А потом рот Джона спустился ниже, и Винс почувствовал что-то влажное и горячее накрывшее сосок. Тот затвердел мгновенно, будто бусина под кожей, Джон сосал его с той же неутолимой, почти яростной жаждой, с какой пьют последнюю воду после долгого нахождения в пустыне. Зубы скользнули по чувствительной плоти, не сильно сжали, ровно настолько, чтобы боль обернулась своей изнаночной, притягательной стороной, а язык всё кружил, выписывал влажные петли, и от каждого его движения по телу расходились волны покалывающего холода, как от сквозняка, проникшего сквозь треснувшее окно. Кавински вцепился Джону в плечи, ногти сами собой впились в кожу, царапая до крови, туда, где и без того уже багровели синяки, а пальцы запутались в его волосах, сжали, потянули, оттягивая голову от своей груди. Где-то на границе сознания ещё билась мысль о том, что они только что едва не разнесли квартиру, что на полу хрустит стекло, что за стеной, наверное, слышно их дыхание, но всё это отступало, теряло значение, растворялось в густом, наэлектризованном воздухе.

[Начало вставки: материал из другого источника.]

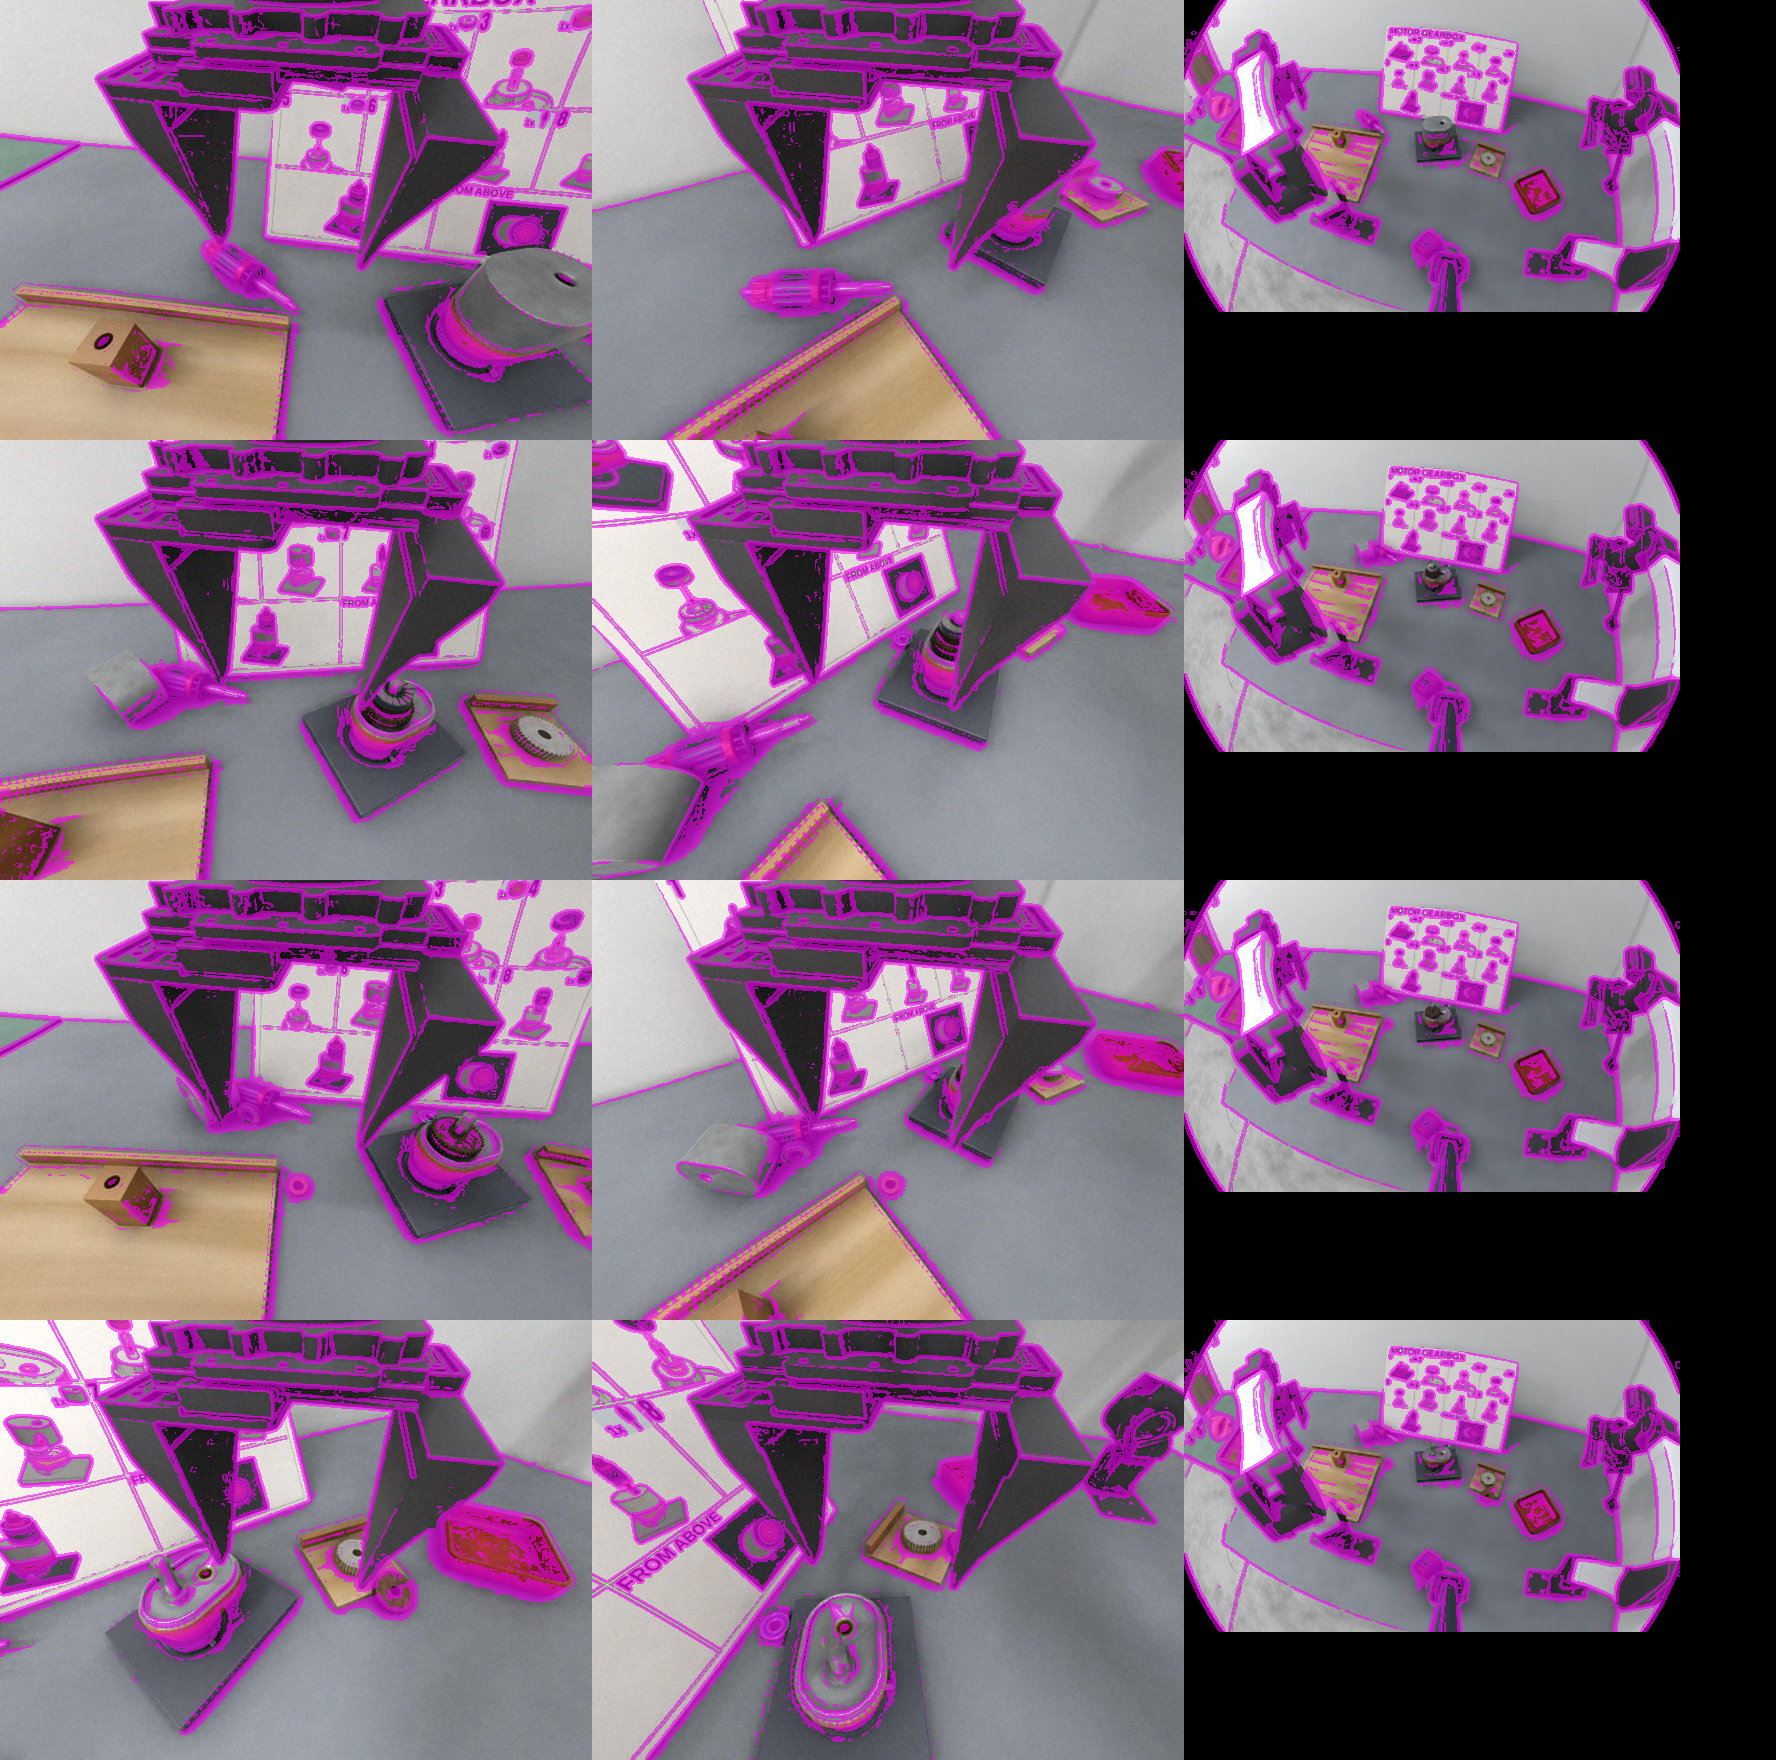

— Больше… Ещё… — сорвался с губ Кавински шёпот, и голос его прозвучал чужим, надтреснутым, ускользающим куда-то вверх на последнем слоге.
Он сам услышал эту мольбу словно со стороны и не узнал её, она была лишена всего, кроме чистого, обнажённого желания. Тело выгибалось дугой навстречу каждому движению, спина прогибалась до сладостной, тянущей боли, и мышцы натягивались, будто струны под пальцами неумелого музыканта. В этот миг не осталось ничего: ни Империи, ни тупых Джоновских миров, ни многолетних споров о долгах и благодарности. Только красный и синий свет, скользящий по стенам прокуренной квартиры, только запах старого льна и крови, только два тела, сплетённые на заваленной грязным бельём кровати, и это бесконечное, тягучее, как летний зной, падение вглубь, туда, где слова уже не имели значения.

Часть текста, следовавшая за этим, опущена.